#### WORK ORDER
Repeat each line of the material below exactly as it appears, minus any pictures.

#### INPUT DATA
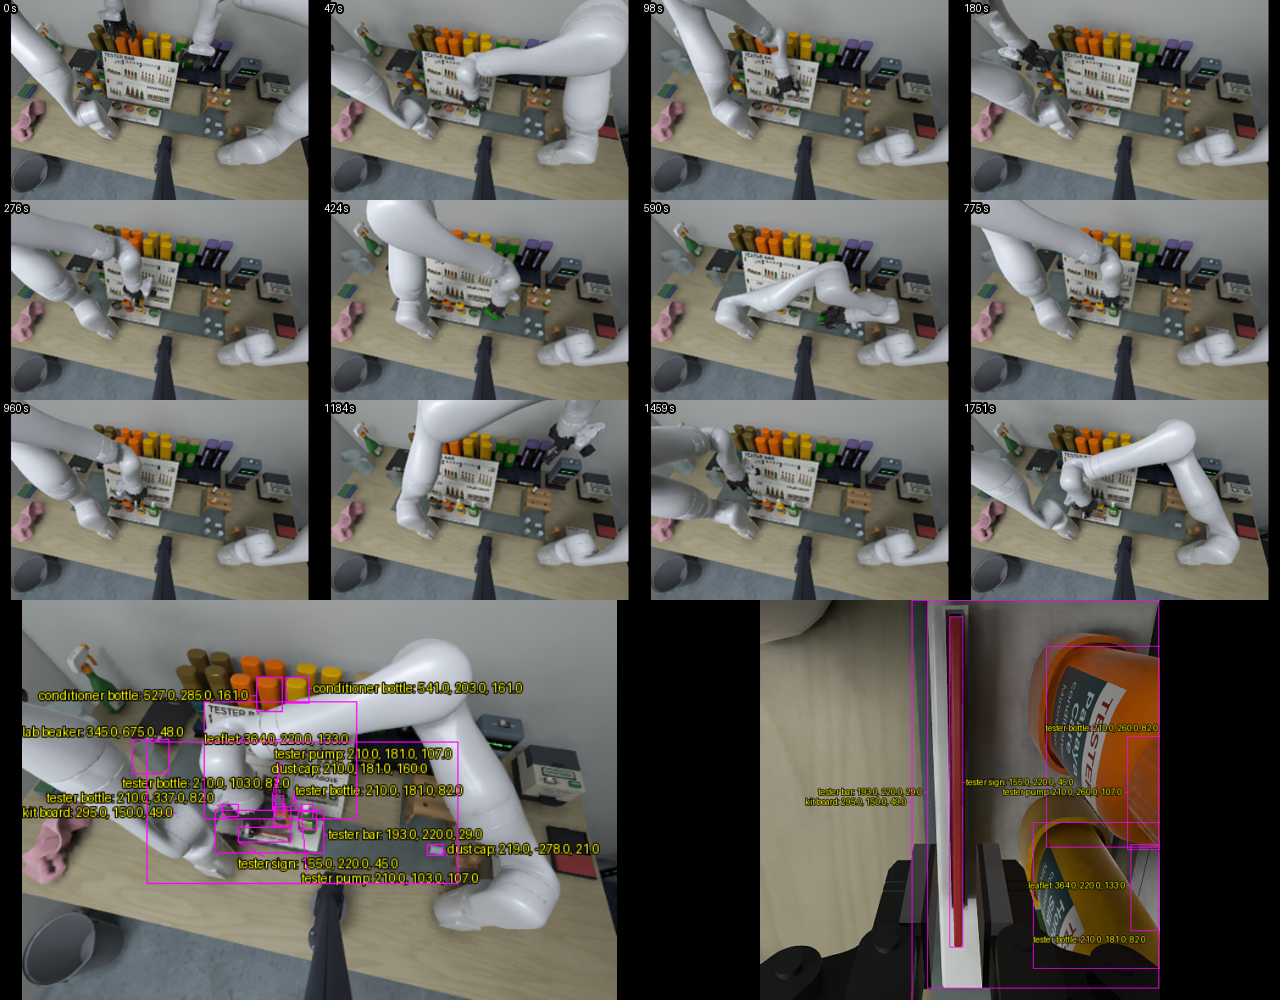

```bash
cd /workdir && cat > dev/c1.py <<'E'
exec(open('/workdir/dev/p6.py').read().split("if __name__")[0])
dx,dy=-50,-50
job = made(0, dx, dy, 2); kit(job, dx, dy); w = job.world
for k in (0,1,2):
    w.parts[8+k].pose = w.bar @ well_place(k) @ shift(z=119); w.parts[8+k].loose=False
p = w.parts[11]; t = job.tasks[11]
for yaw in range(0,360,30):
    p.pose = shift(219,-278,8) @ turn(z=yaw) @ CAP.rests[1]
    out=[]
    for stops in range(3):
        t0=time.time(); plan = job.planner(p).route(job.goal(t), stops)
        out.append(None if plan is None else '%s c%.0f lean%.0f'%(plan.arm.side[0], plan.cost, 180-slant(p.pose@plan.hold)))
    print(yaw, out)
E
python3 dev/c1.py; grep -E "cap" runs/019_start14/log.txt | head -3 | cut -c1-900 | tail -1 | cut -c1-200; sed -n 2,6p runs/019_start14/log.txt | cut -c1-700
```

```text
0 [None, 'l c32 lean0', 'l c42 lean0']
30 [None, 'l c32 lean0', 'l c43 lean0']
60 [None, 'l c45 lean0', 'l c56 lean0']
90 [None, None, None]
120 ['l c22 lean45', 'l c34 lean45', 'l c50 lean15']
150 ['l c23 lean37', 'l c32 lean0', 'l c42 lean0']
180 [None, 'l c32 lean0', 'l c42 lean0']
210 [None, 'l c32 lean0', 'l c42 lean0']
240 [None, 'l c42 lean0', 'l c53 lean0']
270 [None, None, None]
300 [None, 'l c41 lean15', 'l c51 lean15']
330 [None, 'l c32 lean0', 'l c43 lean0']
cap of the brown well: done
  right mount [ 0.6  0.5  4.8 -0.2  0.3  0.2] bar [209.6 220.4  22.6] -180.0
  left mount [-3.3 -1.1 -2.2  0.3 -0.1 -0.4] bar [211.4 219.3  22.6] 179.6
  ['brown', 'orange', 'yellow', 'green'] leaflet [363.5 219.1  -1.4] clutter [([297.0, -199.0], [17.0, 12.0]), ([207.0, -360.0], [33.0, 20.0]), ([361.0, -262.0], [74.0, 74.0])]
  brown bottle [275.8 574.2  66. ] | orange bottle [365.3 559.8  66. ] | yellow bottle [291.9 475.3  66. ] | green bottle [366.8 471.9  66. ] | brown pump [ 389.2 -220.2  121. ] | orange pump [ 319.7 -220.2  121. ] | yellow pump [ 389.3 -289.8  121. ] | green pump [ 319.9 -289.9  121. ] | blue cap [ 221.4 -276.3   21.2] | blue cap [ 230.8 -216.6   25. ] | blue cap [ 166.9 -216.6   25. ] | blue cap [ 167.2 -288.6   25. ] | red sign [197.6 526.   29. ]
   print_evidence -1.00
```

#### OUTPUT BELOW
```bash
cd /workdir && cat > dev/c1.py <<'E'
exec(open('/workdir/dev/p6.py').read().split("if __name__")[0])
dx,dy=-50,-50
job = made(0, dx, dy, 2); kit(job, dx, dy); w = job.world
for k in (0,1,2):
    w.parts[8+k].pose = w.bar @ well_place(k) @ shift(z=119); w.parts[8+k].loose=False
p = w.parts[11]; t = job.tasks[11]
for yaw in range(0,360,30):
    p.pose = shift(219,-278,8) @ turn(z=yaw) @ CAP.rests[1]
    out=[]
    for stops in range(3):
        t0=time.time(); plan = job.planner(p).route(job.goal(t), stops)
        out.append(None if plan is None else '%s c%.0f lean%.0f'%(plan.arm.side[0], plan.cost, 180-slant(p.pose@plan.hold)))
    print(yaw, out)
E
python3 dev/c1.py; grep -E "cap" runs/019_start14/log.txt | head -3 | cut -c1-900 | tail -1 | cut -c1-200; sed -n 2,6p runs/019_start14/log.txt | cut -c1-700
```

```text
0 [None, 'l c32 lean0', 'l c42 lean0']
30 [None, 'l c32 lean0', 'l c43 lean0']
60 [None, 'l c45 lean0', 'l c56 lean0']
90 [None, None, None]
120 ['l c22 lean45', 'l c34 lean45', 'l c50 lean15']
150 ['l c23 lean37', 'l c32 lean0', 'l c42 lean0']
180 [None, 'l c32 lean0', 'l c42 lean0']
210 [None, 'l c32 lean0', 'l c42 lean0']
240 [None, 'l c42 lean0', 'l c53 lean0']
270 [None, None, None]
300 [None, 'l c41 lean15', 'l c51 lean15']
330 [None, 'l c32 lean0', 'l c43 lean0']
cap of the brown well: done
  right mount [ 0.6  0.5  4.8 -0.2  0.3  0.2] bar [209.6 220.4  22.6] -180.0
  left mount [-3.3 -1.1 -2.2  0.3 -0.1 -0.4] bar [211.4 219.3  22.6] 179.6
  ['brown', 'orange', 'yellow', 'green'] leaflet [363.5 219.1  -1.4] clutter [([297.0, -199.0], [17.0, 12.0]), ([207.0, -360.0], [33.0, 20.0]), ([361.0, -262.0], [74.0, 74.0])]
  brown bottle [275.8 574.2  66. ] | orange bottle [365.3 559.8  66. ] | yellow bottle [291.9 475.3  66. ] | green bottle [366.8 471.9  66. ] | brown pump [ 389.2 -220.2  121. ] | orange pump [ 319.7 -220.2  121. ] | yellow pump [ 389.3 -289.8  121. ] | green pump [ 319.9 -289.9  121. ] | blue cap [ 221.4 -276.3   21.2] | blue cap [ 230.8 -216.6   25. ] | blue cap [ 166.9 -216.6   25. ] | blue cap [ 167.2 -288.6   25. ] | red sign [197.6 526.   29. ]
   print_evidence -1.00
```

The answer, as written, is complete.